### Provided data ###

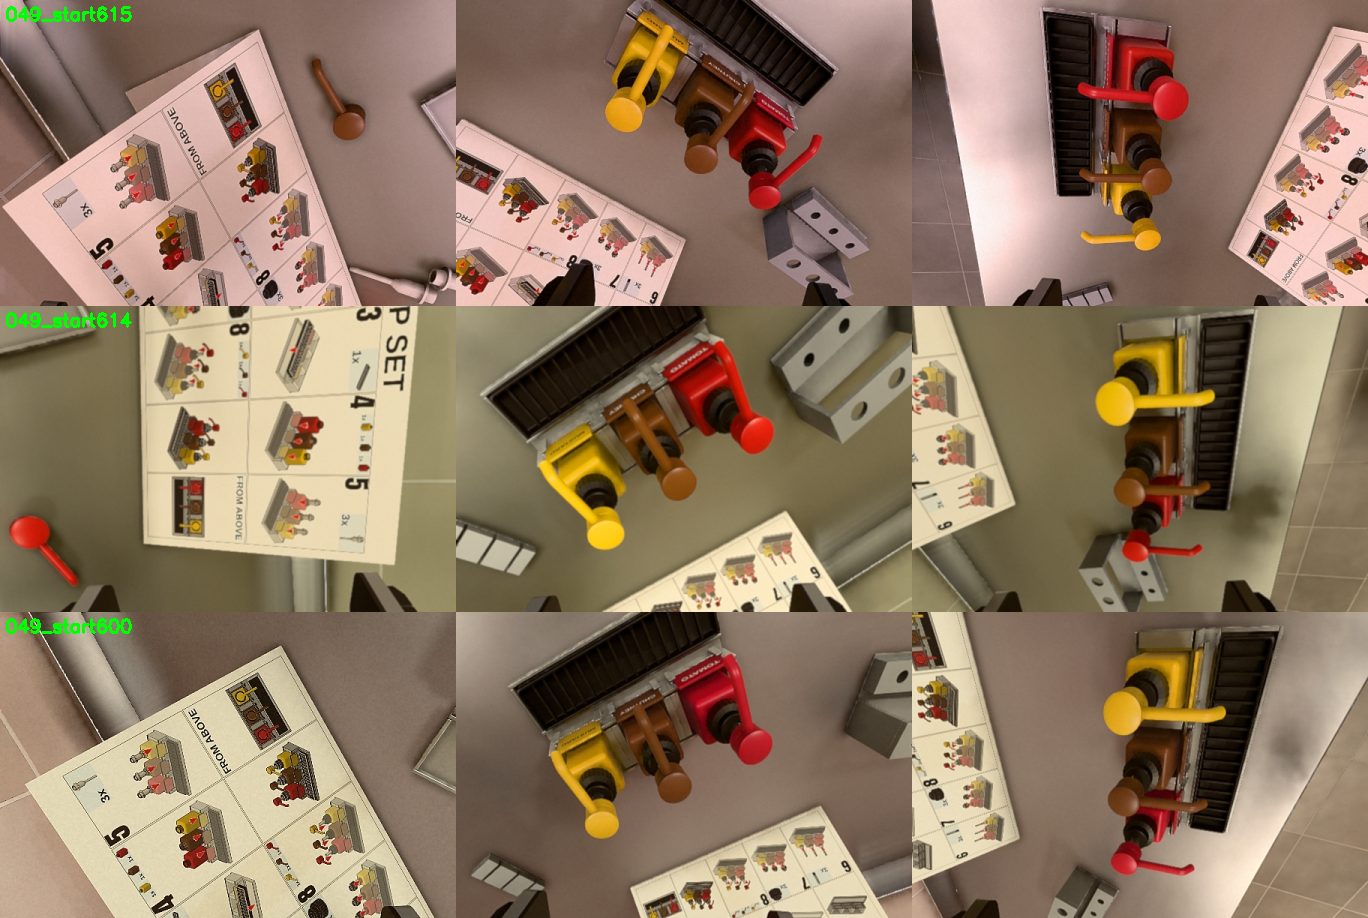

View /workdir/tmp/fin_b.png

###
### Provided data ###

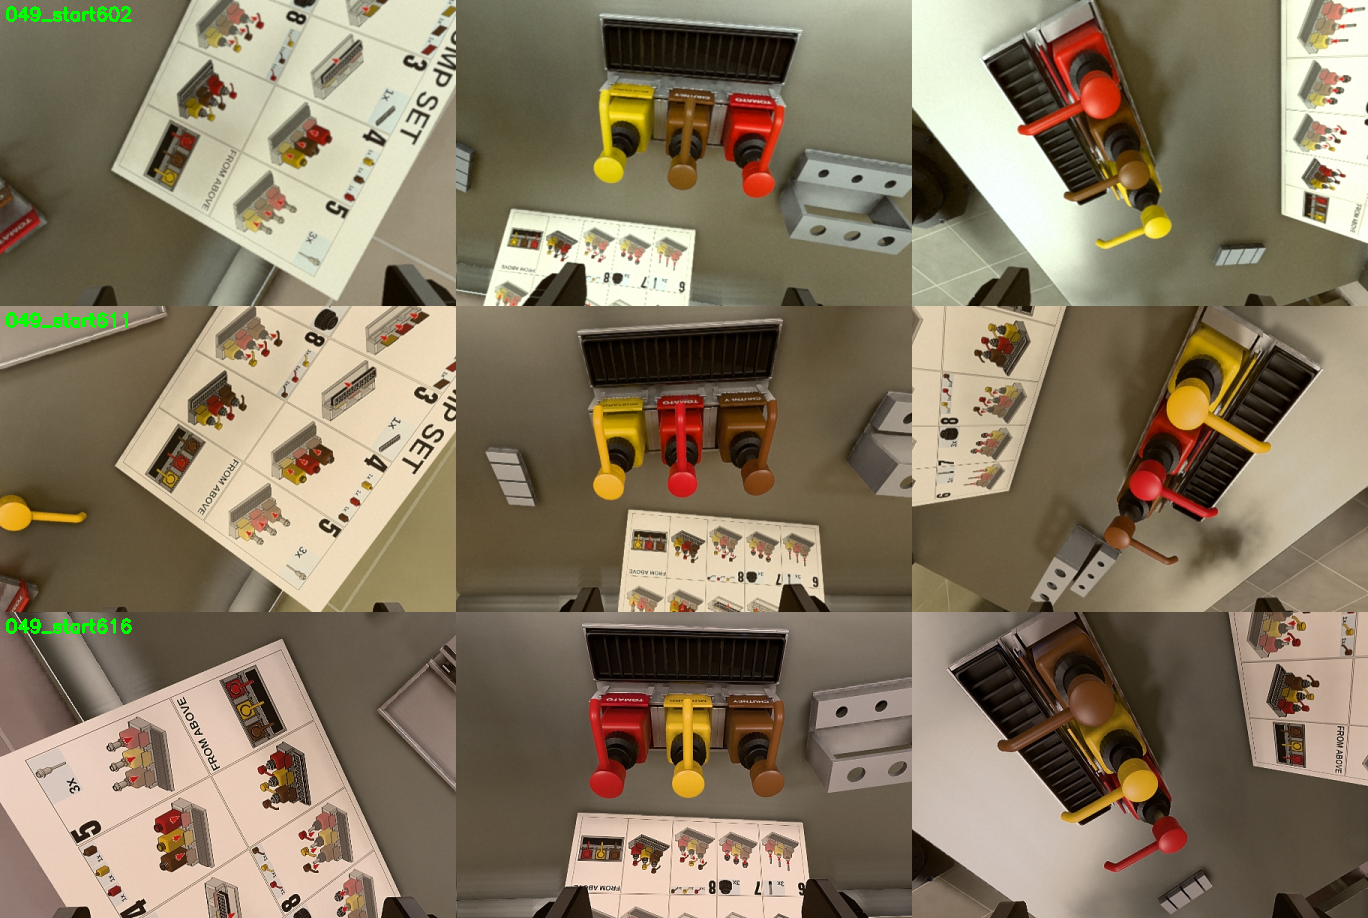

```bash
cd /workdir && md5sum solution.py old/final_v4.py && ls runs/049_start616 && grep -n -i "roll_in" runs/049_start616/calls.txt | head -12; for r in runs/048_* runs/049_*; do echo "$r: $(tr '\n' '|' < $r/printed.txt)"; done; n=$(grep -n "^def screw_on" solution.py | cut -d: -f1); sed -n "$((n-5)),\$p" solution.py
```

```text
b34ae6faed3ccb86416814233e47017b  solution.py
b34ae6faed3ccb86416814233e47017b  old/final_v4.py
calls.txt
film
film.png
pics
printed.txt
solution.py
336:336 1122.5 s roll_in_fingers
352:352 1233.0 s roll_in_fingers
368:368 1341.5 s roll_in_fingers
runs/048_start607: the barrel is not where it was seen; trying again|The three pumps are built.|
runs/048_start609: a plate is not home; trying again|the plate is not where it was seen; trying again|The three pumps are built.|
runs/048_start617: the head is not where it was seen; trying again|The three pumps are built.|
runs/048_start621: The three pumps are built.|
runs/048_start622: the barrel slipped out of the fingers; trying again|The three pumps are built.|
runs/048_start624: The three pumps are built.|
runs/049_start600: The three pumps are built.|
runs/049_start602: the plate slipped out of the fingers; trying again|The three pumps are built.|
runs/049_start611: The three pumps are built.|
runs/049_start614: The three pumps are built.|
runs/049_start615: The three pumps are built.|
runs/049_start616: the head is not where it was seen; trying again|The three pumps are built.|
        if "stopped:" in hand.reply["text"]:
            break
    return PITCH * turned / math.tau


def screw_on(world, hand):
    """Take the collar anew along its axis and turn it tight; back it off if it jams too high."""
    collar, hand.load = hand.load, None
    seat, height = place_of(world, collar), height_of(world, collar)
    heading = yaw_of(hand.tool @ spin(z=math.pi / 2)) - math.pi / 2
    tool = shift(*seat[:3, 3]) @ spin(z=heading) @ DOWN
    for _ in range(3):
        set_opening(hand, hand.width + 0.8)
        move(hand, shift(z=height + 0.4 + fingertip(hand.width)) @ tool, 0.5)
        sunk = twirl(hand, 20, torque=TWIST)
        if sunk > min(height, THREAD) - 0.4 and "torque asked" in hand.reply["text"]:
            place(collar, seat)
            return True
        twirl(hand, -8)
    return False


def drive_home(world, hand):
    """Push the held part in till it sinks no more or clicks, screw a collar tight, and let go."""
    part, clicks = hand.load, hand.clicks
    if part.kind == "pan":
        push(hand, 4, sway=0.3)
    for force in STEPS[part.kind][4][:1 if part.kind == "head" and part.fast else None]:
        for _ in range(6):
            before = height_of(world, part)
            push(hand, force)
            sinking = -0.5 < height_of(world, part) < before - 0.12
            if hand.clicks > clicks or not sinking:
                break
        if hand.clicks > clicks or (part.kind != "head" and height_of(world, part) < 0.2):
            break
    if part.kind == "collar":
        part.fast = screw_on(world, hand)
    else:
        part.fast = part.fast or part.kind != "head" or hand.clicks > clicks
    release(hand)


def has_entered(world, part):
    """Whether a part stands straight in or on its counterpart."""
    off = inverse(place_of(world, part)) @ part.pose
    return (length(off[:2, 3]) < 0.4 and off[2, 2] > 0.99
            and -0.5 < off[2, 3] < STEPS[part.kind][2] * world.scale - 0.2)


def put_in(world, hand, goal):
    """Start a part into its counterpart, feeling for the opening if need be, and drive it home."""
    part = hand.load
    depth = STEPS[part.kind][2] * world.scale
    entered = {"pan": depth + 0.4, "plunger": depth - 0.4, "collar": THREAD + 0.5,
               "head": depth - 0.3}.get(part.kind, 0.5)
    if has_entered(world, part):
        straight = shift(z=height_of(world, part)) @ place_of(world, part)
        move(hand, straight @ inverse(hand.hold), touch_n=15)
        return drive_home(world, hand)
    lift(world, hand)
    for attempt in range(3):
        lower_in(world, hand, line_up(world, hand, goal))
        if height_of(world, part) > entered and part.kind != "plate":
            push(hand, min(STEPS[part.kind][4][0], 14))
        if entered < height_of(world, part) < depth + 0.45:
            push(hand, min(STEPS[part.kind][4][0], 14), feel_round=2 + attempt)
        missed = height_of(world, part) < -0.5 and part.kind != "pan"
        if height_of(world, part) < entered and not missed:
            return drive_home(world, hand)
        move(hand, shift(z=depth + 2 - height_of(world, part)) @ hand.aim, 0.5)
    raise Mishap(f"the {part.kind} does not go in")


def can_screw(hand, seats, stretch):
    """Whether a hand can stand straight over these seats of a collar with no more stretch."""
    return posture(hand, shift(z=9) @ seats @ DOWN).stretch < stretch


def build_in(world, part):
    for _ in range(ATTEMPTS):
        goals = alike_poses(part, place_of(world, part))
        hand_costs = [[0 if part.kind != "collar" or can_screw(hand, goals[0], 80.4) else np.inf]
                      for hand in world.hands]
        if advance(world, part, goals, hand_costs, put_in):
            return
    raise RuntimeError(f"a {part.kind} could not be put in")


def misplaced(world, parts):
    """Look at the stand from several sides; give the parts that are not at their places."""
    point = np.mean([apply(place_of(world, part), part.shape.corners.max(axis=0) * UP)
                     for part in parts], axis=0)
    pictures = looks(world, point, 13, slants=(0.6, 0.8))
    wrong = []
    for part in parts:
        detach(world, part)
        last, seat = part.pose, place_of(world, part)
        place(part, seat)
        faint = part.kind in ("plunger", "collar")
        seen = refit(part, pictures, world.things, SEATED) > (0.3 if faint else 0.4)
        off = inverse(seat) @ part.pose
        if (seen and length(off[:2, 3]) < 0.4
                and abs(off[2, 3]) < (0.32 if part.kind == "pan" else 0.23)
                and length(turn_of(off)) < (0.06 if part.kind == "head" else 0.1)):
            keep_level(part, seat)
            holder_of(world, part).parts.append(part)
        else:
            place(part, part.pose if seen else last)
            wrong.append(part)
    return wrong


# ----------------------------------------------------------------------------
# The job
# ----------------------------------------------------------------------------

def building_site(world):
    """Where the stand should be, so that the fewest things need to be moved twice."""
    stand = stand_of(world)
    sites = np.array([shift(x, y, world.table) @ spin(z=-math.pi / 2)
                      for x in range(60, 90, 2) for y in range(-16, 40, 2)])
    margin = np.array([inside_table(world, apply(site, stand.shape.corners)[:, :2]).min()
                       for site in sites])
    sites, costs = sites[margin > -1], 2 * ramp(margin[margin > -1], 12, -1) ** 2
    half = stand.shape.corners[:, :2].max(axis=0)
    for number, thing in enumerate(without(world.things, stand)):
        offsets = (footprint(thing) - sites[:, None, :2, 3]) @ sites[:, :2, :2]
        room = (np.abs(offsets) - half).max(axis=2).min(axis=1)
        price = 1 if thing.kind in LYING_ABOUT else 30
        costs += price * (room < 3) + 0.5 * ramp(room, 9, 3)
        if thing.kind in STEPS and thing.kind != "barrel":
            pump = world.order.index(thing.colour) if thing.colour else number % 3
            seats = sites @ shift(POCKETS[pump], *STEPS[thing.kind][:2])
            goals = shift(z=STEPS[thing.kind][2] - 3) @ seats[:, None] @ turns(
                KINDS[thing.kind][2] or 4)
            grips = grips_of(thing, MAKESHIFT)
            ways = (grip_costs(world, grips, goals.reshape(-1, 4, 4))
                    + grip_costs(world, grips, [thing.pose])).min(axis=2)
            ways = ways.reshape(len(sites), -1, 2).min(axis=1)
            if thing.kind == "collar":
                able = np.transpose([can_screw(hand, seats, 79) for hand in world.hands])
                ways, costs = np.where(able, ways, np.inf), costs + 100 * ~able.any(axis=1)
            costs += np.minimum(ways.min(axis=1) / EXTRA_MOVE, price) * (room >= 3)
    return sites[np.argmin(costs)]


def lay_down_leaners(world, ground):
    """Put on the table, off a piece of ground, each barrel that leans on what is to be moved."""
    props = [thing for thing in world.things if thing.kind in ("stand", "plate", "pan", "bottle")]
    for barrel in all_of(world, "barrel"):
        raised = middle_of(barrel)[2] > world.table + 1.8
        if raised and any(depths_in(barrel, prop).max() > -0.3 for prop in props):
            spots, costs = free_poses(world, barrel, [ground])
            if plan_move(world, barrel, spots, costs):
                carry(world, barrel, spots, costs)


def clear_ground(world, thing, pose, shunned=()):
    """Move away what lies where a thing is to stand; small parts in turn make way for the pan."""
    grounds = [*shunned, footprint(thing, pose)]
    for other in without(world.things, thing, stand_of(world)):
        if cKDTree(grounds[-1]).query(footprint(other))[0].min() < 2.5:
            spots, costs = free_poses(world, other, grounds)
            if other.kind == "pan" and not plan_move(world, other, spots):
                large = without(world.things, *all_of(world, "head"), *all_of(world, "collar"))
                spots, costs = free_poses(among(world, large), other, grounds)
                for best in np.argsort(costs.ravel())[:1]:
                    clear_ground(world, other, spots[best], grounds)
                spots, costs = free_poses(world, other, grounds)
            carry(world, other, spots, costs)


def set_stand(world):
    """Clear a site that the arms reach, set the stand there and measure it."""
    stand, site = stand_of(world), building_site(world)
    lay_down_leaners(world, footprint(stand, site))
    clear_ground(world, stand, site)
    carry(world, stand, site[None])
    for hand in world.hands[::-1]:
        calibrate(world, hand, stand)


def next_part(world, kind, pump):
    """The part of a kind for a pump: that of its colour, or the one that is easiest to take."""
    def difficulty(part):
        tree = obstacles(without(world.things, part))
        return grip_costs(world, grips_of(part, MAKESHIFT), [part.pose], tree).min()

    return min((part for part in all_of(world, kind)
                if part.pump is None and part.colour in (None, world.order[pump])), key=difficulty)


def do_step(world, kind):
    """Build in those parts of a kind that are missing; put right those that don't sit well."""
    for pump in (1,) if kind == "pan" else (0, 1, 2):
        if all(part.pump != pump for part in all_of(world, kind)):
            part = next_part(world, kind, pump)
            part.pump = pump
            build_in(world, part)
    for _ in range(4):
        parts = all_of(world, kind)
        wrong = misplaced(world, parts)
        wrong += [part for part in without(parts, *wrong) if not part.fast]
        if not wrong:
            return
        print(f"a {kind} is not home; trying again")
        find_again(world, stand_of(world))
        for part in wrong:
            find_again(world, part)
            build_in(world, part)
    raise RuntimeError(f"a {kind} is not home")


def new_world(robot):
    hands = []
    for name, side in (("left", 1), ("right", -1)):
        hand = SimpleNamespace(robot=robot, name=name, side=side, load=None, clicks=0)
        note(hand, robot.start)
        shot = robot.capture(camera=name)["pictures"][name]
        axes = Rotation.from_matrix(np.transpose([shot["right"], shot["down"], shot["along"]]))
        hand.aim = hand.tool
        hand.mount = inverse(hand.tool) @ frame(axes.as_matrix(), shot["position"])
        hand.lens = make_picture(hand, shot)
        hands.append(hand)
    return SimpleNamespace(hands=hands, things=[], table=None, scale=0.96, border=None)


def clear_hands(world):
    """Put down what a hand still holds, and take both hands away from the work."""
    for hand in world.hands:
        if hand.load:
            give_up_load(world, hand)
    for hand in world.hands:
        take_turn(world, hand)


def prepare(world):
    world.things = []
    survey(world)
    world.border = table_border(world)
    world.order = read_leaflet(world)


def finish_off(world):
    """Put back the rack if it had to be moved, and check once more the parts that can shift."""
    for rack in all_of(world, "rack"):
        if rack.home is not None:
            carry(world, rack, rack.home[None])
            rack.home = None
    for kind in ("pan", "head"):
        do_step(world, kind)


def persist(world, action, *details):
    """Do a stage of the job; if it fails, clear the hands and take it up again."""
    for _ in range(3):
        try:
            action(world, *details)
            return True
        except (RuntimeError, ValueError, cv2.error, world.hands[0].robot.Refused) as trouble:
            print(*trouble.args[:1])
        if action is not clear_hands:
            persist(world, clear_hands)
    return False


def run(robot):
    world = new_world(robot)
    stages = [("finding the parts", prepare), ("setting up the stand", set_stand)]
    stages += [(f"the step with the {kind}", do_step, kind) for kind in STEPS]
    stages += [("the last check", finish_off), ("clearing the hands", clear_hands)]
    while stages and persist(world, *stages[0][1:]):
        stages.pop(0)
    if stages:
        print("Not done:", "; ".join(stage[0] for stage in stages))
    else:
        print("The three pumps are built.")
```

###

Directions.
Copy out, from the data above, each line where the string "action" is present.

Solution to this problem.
def persist(world, action, *details):
            action(world, *details)
        if action is not clear_hands:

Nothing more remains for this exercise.